Compared to cinema or even theatre, dance inherently struggles to portray “normality,” or its close cousin, “reality.” While dancers can be costumed as peasants against a realistically painted forest backdrop, the moment they begin to move in musical time and structured space – the very essence of dance – they transcend the realm of the ordinary. And without a grounding in normality, what can horror effectively threaten, undermine, or ultimately horrify? What boundaries can the forbidden dance truly transgress if there is no established normal to violate?
Dance’s inherent departure from realism – its inclination towards abstraction and stylization, its embrace of the “abnormal” – naturally steers its narratives towards myth and fairytale rather than stark horror. Yet, paradoxically, this very quality makes dance potent material for horror films. Numerous movies utilize dance to create particularly spooky or terrifying scenes.

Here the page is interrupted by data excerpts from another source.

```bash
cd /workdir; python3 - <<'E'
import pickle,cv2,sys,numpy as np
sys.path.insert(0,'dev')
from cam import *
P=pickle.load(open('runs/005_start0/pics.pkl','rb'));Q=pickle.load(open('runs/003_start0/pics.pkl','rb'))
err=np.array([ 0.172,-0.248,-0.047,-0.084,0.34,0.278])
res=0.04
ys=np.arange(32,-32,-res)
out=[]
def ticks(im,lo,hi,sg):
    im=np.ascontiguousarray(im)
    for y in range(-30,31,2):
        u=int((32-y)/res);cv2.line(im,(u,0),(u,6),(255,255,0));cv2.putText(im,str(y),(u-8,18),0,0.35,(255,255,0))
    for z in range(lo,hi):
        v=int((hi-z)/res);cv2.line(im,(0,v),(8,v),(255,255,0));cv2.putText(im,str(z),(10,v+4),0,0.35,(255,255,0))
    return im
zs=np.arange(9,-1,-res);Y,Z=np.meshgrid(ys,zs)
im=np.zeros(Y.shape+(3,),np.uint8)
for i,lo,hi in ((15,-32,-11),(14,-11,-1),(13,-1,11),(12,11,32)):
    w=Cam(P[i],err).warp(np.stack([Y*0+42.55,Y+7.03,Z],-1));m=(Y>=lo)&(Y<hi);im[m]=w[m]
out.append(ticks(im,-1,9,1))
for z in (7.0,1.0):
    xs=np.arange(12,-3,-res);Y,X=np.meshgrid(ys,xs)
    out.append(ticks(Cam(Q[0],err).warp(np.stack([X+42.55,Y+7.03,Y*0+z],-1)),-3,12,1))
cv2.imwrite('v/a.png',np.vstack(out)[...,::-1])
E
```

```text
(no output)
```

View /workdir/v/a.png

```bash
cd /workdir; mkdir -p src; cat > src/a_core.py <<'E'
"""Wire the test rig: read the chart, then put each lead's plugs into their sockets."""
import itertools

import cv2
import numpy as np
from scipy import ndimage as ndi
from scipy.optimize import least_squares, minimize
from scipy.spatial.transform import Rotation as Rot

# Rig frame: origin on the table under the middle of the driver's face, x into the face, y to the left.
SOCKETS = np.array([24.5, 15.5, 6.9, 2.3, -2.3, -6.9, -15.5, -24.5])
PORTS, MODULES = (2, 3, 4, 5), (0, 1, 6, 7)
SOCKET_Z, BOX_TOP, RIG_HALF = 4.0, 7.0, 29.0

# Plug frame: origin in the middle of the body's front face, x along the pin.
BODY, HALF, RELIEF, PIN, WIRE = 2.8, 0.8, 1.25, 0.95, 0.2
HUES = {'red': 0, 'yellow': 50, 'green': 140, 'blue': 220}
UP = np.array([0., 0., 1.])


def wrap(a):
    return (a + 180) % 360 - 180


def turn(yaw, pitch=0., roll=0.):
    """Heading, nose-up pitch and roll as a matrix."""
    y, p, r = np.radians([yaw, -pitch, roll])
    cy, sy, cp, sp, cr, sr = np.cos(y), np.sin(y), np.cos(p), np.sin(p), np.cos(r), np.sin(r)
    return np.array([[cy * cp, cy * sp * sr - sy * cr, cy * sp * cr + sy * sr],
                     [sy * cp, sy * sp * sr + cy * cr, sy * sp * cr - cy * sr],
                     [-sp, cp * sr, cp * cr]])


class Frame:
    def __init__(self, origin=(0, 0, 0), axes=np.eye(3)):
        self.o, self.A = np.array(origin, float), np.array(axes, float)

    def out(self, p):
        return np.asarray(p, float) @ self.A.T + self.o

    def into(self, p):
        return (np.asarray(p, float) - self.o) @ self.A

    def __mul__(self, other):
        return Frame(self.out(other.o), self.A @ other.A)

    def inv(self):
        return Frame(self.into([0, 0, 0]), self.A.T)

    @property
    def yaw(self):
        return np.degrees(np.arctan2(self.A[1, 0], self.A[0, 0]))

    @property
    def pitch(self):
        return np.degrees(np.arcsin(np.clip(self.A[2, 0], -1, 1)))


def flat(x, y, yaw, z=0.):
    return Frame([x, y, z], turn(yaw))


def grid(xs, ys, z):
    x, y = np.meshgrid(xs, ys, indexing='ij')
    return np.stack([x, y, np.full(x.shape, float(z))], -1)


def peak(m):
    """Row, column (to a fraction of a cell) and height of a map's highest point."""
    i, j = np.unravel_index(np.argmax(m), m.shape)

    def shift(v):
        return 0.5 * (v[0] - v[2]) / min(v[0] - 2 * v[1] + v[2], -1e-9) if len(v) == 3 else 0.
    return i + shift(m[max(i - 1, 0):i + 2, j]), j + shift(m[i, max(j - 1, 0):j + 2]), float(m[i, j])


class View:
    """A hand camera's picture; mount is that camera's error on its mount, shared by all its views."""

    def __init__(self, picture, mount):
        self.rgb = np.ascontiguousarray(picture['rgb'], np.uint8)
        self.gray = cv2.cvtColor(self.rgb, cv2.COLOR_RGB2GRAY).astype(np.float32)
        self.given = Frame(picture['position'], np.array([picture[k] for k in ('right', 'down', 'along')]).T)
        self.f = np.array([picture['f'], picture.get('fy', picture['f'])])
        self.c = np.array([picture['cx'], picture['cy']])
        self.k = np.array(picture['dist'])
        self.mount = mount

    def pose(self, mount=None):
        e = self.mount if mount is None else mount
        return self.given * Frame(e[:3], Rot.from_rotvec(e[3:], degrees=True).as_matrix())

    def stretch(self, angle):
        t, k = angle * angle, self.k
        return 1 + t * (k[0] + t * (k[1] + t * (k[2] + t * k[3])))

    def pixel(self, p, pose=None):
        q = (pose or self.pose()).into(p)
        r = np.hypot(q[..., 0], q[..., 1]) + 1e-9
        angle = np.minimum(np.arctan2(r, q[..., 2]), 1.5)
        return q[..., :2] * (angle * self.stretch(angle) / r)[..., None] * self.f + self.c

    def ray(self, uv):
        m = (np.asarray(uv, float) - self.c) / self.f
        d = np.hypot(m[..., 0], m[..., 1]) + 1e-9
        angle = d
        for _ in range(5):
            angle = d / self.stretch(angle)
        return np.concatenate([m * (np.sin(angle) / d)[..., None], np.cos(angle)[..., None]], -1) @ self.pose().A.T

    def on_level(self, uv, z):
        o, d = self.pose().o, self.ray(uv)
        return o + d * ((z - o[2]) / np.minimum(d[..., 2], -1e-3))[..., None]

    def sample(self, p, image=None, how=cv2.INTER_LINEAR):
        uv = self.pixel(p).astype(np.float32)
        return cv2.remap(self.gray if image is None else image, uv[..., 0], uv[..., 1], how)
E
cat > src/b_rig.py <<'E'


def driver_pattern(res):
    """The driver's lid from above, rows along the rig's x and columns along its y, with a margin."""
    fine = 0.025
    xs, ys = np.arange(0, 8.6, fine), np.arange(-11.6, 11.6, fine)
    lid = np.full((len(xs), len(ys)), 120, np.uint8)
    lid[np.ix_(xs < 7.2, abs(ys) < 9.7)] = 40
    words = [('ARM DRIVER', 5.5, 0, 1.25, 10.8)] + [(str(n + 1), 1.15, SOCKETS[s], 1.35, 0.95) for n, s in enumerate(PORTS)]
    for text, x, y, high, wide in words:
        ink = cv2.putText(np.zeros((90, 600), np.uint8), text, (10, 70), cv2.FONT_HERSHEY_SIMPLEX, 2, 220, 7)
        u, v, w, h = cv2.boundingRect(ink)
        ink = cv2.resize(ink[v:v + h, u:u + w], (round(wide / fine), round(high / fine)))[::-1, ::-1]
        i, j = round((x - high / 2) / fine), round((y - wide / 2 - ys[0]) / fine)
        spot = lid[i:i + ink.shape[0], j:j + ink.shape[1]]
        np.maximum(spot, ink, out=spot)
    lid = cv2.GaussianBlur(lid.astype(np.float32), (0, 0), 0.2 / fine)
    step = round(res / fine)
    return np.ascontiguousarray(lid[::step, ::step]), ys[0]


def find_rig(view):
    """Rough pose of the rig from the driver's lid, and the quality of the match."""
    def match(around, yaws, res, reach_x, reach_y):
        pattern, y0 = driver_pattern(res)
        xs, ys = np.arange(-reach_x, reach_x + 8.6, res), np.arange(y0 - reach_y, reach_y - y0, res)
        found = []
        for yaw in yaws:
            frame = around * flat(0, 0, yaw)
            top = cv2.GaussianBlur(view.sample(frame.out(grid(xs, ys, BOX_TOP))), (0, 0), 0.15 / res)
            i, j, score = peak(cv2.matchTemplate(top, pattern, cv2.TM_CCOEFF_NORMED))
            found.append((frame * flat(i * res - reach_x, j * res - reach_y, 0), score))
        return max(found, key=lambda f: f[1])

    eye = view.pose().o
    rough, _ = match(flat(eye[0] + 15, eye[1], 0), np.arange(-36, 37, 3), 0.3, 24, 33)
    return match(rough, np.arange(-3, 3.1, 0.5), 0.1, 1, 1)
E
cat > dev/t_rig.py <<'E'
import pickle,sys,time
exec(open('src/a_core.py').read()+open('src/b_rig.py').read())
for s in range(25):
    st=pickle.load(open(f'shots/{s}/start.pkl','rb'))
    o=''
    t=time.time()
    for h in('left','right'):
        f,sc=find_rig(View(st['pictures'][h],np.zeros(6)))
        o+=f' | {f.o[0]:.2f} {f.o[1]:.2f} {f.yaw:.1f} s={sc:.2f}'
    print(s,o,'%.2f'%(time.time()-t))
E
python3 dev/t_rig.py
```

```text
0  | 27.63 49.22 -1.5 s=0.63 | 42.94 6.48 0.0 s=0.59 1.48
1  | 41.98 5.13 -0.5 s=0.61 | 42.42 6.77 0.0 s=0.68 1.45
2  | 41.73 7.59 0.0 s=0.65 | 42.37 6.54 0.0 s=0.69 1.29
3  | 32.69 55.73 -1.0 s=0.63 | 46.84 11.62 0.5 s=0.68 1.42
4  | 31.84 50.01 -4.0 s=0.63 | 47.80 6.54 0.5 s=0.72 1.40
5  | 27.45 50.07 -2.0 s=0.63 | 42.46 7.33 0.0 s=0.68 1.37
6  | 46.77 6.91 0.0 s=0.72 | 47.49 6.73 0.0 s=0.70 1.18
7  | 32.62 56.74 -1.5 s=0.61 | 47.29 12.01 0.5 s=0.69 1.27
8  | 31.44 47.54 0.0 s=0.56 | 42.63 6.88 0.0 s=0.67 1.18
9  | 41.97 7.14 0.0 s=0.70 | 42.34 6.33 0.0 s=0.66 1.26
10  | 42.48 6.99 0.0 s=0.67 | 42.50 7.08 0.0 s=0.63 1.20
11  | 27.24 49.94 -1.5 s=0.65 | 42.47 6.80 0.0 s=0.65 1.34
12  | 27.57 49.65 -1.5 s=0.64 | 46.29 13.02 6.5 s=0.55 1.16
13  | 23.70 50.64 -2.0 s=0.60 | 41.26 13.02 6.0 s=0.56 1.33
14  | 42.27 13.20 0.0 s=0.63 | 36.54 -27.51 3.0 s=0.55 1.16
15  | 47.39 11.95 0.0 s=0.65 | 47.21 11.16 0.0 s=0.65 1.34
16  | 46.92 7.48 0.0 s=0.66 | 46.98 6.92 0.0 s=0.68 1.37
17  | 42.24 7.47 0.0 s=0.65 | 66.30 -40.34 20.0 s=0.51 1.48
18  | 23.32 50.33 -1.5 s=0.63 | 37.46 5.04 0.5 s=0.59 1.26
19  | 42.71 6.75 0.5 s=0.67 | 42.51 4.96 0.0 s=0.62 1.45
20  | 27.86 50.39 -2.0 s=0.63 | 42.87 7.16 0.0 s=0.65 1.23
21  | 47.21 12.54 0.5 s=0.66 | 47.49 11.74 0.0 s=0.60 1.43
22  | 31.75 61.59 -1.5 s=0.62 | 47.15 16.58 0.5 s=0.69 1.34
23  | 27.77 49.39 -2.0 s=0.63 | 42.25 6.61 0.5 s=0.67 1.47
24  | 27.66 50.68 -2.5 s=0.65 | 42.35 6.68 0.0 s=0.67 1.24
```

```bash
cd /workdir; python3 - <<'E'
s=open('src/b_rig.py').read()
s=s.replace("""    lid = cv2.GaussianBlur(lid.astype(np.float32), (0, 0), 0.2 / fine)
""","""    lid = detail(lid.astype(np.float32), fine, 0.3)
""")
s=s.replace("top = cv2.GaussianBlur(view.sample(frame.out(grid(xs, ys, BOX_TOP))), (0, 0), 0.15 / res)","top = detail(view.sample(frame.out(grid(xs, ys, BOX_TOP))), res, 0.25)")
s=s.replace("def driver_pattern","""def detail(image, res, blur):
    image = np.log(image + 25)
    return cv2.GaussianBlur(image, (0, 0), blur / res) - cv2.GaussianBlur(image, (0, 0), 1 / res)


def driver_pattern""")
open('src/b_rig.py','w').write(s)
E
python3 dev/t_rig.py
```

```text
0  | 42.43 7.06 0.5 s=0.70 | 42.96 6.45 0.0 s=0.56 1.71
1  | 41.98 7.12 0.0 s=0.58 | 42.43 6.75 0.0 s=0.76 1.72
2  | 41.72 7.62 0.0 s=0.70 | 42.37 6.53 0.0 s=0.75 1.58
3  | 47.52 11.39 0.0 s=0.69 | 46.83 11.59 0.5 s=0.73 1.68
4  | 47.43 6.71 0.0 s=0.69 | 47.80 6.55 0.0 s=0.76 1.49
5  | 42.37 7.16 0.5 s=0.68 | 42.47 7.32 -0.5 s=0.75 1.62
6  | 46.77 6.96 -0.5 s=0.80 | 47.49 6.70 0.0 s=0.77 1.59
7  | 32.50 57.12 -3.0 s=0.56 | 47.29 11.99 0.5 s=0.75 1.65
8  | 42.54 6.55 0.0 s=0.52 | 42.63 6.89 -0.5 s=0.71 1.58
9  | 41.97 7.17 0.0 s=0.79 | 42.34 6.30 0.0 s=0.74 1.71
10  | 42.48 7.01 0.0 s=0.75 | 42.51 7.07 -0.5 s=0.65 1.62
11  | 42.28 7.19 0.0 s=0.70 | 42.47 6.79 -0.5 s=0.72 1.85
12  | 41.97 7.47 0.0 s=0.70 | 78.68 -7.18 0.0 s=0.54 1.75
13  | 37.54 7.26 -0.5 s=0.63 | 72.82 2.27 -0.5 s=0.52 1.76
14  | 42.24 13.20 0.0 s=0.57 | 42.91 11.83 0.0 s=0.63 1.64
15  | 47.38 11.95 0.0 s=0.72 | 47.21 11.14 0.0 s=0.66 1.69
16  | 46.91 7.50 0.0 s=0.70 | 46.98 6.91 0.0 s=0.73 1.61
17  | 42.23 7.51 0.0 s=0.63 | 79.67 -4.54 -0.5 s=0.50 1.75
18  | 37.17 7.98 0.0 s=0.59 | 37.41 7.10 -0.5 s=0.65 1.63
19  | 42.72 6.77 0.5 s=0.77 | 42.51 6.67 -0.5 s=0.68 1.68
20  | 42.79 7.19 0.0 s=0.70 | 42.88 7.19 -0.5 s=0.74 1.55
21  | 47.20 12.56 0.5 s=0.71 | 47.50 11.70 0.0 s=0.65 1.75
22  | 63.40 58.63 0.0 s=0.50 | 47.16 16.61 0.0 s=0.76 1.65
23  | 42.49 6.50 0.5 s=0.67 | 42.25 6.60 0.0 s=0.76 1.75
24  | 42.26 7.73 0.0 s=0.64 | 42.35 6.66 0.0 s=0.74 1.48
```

Consider the waltzing zombies in Carnival of Souls (1962), or the unsettling corpse-ballerina in Evil Dead 2 (1987), her body pirouetting while her head remains eerily still. In countless other films, dance and dancers become narratively linked to the unhinged, the psychotic, and the perverse, amplifying tales of obsession and possession. Think of the schlock-horror of Black Swan (2010), the nightmarish cinematography of The Red Shoes (1948), the ultra-stylized paranoia of Suspiria (1977), the melodramas of insane artists in The Mad Genius (1931) and The Specter of the Rose (1946), the musical slasher Stage Fright (2014), and the blood-soaked body horror of Livide (2011), featuring vampire ballerinas led by Paris Opéra étoile Marie-Claude Pietragalla. The cinematic landscape is rich with such examples, proving that dance finds a powerful, albeit often disturbing, voice within the forbidden realms of horror film.
Dance may not readily translate to stage horror, yet it thrives as a horror element on film. Perhaps this is why the only stage dance performance (more mime than pure dance, in truth) that truly made me recoil, shrink in my seat, and instinctively cover my eyes was Jakop Ahlbom’s Horror (2014), a work saturated with cinematic references. A brilliantly constructed montage of moments borrowed and reimagined from The Shining, The Exorcist, The Beast with Five Fingers, The Omen, and countless other horror classics, it genuinely scared me. It was a performance that blurred the lines between stage and screen, tapping into the visceral language of film horror and translating it into a live experience. Ahlbom’s Horror might just be the closest we’ve come to witnessing a truly forbidden dance on stage, a performance that dares to fully embrace the unsettling power of fear in movement.